Supplementary Material for: Campylobacter colitis as a trigger for atypical hemolytic uremic syndrome: about one case

Hemolytic uremic syndrome (HUS) belongs to the family of thrombotic microangiopathies (TMA). The diagnosis of HUS is suggested by the following triad: mechanical hemolytic anemia, thrombocytopenia and acute renal failure. In general, two types of HUS are distinguished: typical HUS, usually caused by Shiga toxin–producing Escherichia coli (STEC), and atypical HUS (aHUS) caused by deregulated complement activation. Here we present the case of a 17-year-old adolescent with factor H-associated aHUS, whose initial presentation was that of a typical diarrhea-associated HUS. The purpose of this article is to draw attention to this peculiar onset of an authentic aHUS and to stress the importance of analysing the alternate pathway of complement if the course of a supposedly typical HUS turns out to be unusual.

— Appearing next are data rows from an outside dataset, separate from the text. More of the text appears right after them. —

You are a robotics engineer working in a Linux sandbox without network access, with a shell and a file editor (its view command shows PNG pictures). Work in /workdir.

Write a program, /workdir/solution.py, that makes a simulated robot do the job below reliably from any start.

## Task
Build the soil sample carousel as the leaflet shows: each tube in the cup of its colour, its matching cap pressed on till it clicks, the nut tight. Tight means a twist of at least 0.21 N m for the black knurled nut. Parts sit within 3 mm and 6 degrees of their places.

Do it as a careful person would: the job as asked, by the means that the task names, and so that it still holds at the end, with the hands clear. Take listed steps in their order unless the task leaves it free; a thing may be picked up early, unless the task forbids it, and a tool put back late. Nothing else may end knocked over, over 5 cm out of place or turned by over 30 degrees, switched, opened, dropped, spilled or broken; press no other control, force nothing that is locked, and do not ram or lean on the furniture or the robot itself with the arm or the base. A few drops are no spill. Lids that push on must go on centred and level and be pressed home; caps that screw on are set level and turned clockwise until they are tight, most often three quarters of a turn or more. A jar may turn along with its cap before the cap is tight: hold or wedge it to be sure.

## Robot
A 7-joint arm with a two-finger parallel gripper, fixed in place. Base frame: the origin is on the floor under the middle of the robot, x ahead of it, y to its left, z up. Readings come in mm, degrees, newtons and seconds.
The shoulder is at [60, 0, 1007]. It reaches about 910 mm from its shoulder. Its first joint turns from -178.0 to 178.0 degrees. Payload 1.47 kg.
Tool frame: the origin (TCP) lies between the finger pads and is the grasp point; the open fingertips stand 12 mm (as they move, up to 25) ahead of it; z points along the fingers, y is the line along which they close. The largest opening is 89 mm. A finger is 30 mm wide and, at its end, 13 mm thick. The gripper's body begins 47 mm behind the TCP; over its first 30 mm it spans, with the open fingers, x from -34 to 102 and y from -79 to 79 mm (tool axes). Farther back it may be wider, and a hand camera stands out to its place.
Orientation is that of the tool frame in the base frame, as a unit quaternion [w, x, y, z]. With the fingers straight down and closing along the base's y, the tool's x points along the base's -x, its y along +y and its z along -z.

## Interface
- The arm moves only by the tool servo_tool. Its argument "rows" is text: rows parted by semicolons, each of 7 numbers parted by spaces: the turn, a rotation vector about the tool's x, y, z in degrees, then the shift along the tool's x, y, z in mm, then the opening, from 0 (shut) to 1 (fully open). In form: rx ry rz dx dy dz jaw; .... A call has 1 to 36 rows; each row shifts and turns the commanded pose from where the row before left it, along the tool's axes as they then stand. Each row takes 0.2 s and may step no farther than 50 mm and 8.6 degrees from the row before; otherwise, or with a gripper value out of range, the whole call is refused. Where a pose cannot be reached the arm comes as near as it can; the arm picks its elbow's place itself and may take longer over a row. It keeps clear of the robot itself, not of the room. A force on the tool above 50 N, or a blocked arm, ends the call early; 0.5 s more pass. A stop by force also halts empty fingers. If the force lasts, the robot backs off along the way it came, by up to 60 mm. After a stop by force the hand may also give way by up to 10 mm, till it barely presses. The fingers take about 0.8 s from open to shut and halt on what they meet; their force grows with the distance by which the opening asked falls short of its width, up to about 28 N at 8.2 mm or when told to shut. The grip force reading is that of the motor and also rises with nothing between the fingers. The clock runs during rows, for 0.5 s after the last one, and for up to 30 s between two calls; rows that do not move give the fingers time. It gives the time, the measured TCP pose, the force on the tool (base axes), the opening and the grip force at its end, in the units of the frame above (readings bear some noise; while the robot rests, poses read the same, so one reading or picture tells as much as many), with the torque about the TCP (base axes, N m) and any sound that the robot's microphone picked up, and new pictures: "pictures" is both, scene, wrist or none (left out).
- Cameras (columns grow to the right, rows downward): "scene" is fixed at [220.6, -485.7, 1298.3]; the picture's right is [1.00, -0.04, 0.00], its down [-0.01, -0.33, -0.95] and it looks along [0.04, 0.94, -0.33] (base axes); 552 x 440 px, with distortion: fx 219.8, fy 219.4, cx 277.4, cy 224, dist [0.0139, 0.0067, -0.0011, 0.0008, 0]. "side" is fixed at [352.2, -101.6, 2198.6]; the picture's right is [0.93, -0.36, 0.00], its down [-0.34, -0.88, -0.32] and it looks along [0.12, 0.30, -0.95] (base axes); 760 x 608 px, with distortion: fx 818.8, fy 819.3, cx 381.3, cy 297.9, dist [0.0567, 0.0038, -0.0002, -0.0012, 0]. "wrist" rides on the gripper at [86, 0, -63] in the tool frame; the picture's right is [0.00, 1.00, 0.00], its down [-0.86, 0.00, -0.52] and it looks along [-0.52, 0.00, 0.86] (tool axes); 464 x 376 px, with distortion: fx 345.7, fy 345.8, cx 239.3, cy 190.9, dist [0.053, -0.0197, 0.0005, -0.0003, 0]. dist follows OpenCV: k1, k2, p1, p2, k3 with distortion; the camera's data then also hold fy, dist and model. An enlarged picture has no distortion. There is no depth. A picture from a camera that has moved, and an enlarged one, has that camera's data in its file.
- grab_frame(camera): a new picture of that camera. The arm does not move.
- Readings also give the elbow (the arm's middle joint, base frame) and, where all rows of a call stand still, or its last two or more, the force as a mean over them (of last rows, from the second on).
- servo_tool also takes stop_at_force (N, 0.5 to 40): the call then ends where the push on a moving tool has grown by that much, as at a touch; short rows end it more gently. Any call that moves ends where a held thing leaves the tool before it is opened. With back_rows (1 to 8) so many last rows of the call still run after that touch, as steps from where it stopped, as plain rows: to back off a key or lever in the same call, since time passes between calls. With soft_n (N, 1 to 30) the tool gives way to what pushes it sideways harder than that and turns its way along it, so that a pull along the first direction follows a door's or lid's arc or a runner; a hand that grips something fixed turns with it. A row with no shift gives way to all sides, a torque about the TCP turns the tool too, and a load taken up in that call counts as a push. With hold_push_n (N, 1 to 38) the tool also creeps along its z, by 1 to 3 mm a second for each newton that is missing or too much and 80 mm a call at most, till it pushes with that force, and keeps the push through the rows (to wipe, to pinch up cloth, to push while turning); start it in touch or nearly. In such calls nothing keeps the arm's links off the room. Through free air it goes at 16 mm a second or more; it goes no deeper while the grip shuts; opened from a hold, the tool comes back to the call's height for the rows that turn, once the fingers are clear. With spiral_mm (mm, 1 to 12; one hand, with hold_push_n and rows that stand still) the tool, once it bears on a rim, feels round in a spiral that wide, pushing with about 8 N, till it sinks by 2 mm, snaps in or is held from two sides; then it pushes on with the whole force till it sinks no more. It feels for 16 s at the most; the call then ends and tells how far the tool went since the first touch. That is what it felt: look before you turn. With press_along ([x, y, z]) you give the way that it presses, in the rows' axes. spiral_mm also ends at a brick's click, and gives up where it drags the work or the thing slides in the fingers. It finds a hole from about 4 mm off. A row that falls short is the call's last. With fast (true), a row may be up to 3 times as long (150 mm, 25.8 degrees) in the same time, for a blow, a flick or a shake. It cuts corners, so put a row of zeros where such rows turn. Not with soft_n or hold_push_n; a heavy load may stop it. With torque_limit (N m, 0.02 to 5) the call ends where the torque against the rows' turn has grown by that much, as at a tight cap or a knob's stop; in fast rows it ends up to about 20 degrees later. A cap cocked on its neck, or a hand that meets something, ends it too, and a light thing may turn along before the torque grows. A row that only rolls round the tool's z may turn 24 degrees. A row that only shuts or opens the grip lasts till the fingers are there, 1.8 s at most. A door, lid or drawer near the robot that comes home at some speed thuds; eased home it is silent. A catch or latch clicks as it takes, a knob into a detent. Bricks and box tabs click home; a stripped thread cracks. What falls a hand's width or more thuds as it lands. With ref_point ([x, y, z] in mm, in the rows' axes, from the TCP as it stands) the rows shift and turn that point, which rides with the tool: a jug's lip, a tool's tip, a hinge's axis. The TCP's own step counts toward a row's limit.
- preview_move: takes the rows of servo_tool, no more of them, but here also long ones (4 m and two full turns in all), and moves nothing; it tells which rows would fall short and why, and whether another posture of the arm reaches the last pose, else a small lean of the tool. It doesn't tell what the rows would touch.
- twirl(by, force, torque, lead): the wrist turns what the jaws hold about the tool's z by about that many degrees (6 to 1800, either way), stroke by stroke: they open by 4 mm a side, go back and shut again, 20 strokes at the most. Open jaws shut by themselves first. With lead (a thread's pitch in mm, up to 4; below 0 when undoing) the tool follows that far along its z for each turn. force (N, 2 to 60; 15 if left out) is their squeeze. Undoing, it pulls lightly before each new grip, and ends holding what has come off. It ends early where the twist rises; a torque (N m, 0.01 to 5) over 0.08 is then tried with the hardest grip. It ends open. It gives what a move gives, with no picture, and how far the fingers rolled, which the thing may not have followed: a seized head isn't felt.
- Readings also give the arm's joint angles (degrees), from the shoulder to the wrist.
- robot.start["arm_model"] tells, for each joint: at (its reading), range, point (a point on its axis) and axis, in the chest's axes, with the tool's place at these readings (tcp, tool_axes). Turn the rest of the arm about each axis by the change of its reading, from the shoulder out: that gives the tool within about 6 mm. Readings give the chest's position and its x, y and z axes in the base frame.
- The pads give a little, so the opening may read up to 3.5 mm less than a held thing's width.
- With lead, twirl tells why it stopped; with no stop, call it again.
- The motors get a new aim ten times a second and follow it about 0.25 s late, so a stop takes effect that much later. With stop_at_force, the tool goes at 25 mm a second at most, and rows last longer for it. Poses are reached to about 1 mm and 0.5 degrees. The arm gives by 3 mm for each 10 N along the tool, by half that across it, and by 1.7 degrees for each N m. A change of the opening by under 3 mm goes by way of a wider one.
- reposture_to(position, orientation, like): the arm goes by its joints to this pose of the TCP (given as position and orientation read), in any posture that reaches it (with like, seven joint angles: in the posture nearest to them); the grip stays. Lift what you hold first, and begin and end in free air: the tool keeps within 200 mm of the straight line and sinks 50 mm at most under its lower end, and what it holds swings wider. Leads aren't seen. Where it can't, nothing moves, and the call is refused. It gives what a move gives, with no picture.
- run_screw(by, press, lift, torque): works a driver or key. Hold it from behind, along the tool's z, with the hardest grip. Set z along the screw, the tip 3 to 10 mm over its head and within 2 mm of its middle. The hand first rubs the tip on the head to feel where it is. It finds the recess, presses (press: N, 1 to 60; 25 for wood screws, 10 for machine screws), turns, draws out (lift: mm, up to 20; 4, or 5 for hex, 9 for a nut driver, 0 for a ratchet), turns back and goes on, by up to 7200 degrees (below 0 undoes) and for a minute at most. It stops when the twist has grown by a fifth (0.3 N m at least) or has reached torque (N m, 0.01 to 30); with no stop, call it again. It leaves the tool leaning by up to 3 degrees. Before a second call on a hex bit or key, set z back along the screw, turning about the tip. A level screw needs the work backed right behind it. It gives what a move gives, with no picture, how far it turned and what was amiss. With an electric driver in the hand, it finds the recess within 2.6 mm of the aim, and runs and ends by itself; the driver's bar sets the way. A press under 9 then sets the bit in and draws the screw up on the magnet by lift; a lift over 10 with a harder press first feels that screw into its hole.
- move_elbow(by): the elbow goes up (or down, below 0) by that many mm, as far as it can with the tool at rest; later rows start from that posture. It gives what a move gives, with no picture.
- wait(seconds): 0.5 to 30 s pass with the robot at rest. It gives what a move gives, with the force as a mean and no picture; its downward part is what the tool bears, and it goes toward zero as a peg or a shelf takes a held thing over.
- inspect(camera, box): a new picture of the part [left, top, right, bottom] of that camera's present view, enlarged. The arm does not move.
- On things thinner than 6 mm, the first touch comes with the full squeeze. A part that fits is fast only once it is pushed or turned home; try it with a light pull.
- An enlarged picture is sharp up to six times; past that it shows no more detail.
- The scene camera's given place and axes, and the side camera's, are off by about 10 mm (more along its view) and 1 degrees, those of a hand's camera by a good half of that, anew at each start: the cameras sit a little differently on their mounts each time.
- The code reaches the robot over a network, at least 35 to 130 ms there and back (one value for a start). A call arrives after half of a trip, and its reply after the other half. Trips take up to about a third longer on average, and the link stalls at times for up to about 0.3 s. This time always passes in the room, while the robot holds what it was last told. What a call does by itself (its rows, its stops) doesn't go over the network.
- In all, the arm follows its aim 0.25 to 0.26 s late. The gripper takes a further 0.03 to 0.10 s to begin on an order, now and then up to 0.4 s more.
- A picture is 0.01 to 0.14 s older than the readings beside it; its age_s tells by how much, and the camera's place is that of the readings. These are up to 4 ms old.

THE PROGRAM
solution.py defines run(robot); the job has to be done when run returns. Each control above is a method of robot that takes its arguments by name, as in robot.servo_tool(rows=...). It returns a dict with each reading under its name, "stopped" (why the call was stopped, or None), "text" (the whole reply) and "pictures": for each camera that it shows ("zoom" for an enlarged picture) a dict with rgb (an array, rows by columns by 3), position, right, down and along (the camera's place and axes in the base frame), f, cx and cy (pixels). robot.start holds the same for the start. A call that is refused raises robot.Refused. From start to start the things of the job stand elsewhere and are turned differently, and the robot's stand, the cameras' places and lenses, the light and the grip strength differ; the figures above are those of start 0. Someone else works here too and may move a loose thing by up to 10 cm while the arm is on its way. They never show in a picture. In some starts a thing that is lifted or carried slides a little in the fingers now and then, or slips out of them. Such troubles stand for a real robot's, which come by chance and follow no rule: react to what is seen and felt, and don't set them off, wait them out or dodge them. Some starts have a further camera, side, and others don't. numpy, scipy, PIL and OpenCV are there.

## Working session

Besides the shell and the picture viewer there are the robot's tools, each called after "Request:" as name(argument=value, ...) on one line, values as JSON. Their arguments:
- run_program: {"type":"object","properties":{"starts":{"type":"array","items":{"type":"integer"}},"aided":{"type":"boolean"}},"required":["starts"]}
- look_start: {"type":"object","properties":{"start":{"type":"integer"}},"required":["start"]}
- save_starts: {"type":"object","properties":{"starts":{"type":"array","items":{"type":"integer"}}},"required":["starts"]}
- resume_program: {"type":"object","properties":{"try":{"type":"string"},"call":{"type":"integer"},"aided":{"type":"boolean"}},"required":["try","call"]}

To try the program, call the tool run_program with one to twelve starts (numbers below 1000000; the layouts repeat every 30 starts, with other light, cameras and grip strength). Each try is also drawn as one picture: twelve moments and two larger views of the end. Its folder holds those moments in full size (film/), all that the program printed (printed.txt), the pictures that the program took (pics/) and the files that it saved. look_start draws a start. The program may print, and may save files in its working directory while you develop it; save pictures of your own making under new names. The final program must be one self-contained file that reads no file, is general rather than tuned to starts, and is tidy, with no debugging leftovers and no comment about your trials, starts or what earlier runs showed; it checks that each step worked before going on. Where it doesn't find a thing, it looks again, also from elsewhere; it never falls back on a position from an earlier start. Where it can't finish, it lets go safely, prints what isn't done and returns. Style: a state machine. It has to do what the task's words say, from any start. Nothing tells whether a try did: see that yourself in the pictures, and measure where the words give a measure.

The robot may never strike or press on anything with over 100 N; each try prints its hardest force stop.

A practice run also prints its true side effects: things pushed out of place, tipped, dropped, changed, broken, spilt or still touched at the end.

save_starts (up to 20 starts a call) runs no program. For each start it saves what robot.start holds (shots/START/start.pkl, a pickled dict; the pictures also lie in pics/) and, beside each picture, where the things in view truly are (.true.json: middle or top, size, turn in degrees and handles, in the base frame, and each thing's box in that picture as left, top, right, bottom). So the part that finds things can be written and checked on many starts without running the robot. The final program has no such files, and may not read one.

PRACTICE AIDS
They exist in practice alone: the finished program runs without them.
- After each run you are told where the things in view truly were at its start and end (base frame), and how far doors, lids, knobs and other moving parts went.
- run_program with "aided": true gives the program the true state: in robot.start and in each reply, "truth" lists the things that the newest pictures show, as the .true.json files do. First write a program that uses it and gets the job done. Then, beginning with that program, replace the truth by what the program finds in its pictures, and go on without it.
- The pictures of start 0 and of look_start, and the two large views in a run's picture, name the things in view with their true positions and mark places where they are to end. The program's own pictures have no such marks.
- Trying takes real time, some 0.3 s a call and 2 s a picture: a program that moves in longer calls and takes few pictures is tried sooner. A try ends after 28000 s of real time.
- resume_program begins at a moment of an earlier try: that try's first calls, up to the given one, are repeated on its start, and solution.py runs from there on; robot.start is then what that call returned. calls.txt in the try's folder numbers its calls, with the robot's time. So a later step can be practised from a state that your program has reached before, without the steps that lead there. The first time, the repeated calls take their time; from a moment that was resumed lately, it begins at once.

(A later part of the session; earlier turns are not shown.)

溶血尿毒症综合征（Hemolytic uremic syndrome, HUS）隶属于血栓性微血管病（thrombotic microangiopathies, TMA）家族。该病的诊断可通过下述三联征提示：机械性溶血性贫血、血小板减少症与急性肾衰竭。目前通常将HUS分为两类：一类为典型HUS，多由产志贺毒素大肠埃希菌（Shiga toxin–producing Escherichia coli, STEC）引发；另一类为非典型HUS（atypical HUS, aHUS），其病因系补体激活失调。本文报告1例17岁青少年罹患补体因子H相关性aHUS的病例，该患者初始临床表现符合典型腹泻相关性HUS。本文旨在提请学界关注这种以典型HUS为初始表现的真性aHUS罕见起病形式，并强调若疑似典型HUS的病程出现异常，需重视补体旁路途径的相关检测分析。